Reservar tiempo para ver las casas de Wright y de Neutra a lo largo de Los Ángeles vale la pena. Al menos, acercarse a Silver Lake y husmear en torno a varios schindlers y la colonia de Neutra. Las casas están apiñadas, pero la intimidad es absoluta. Una calma coreana cauteriza el entorno. El silencio es una virtud visual, estética. Aquí, el ruido apenas se siente; hay tanto espacio y tanta luz en esta ciudad...
La arquitectura doméstica de Los Ángeles es una de las más democráticas de América. Paseando por Venice, varios bloques hacia el interior de la playa de los músculos, se ve muy claro. El individualismo hedonista del sur californiano se fundamenta en el hogar independiente, el auto y las vías rápidas interiores, las llamadas freeways. En el sueño americano está la obsesiva marcha hacia el Oeste, conseguir un empleo, y desde el lugar de trabajo moverse rápidamente para alcanzar un espacio de libertad lejos, al menos un poco lejos de todos y de nadie. Por eso el sistema de freeways es el más complejo y perfecto del mundo. Una casa sobre un jardín, aunque se componga de plantas de plástico, es la idea que sustenta al más humilde de los bungalós. La vida -simple, cómoda- acaba siendo una autovía ilimitada donde los estéticos atascos son espacios de meditación, de comunidad. Al volante del Chevrolet -o del Infinity, el Mercedes, el Thunderbird-, las mujeres y los hombres se observan, sopesan, intentan comprender el mundo.
L.. Á., sociedad anónima
Hay pocas ciudades cimentadas en tal descomunal pacto de egoísmo. Malibú es una playa privada. El derecho de autonomía personal tiene un único límite: el L. A. Police Department. Por supuesto, hay comunidades en Los Ángeles. Los domingos por la tarde, muchos hispanos se reúnen cerca del lago Paris, en Riverside, para celebrar un rodeo y luego bailar en la arena. Little Tokio, Little Korea y Chinatown son espacios abiertos donde se agrupan sociedades cerradas. Incluso Armenia tiene su propia patria en un rincón de Hollywood. Es cierto que la freewaymanía ha roto comunidades, que la renovación urbana y la especulación han abonado el resentimiento. En las décadas de los setenta y los ochenta, el individualismo se adueñó de los poderes públicos hasta extremos intolerables. Dicen los angeleños que la sagrada privacidad sólo se rompe en los momentos de verdadera emergencia. Entonces somos una piña, aseguran agitando el combinado en un pool-party en Pasadena.

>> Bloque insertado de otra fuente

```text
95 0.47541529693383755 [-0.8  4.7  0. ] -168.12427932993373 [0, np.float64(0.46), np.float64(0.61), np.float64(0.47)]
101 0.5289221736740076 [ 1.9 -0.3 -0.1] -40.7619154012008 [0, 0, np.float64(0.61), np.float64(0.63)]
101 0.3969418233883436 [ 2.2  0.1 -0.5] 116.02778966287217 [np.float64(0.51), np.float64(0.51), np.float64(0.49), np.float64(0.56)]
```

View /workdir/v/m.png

A veces es demasiado tarde; los disturbios de 1991 lo demostraron con creces. Hoy los ánimos parecen calmados; se ha puesto remedio a ciertas segregaciones e injusticias, pero el sistema sigue intacto. Ahora bien, si se tienen en cuenta los abismos raciales y sociales, el crimen organizado, la fragilidad de los servicios públicos y la amenaza de los temblores, no hay duda de que si uno ha venido a Los Ángeles es para vivir peligrosamente.
Y la ciudad, que habla español por los cuatro costados, está en forma. Los arquitectos, L. Á.-adictos como Ellroy y yo mismo, siguen edificando el cutting edge: el Paul Getty Center, sorprendente complejo concebido por Richard Meier como un balcón de arte sobre Los Ángeles. Un tren me lleva a los pabellones de color neutro y proporciones exactas -todo gira en torno a cuadrados de travertino y aluminio-, y entonces siento que me dirijo, por fin, entre jacarandas y pimenteros, al corazón de la gran ciudad. Allí, la armonía del jardín con las fachadas y los volúmenes transporta a un entorno clásico. Sentado a la sombra de los sicomoros, cegado por la luz prodigiosa, me creo de pronto en una acrópolis tecnológica, en la que la arquitectura se postra ante las virtudes del paisaje y sirve al deseo, tan propio del sur de California, de detener la marcha (el Chevrolet en el parking subterráneo del Getty) y vivir con plenitud el instante. El instante son dos brisas opuestas que te envuelven, y ese bajo continuo, el ronroneo relajante de la freeway, que a veces el vuelo de un colibrí deja de pronto inaudible.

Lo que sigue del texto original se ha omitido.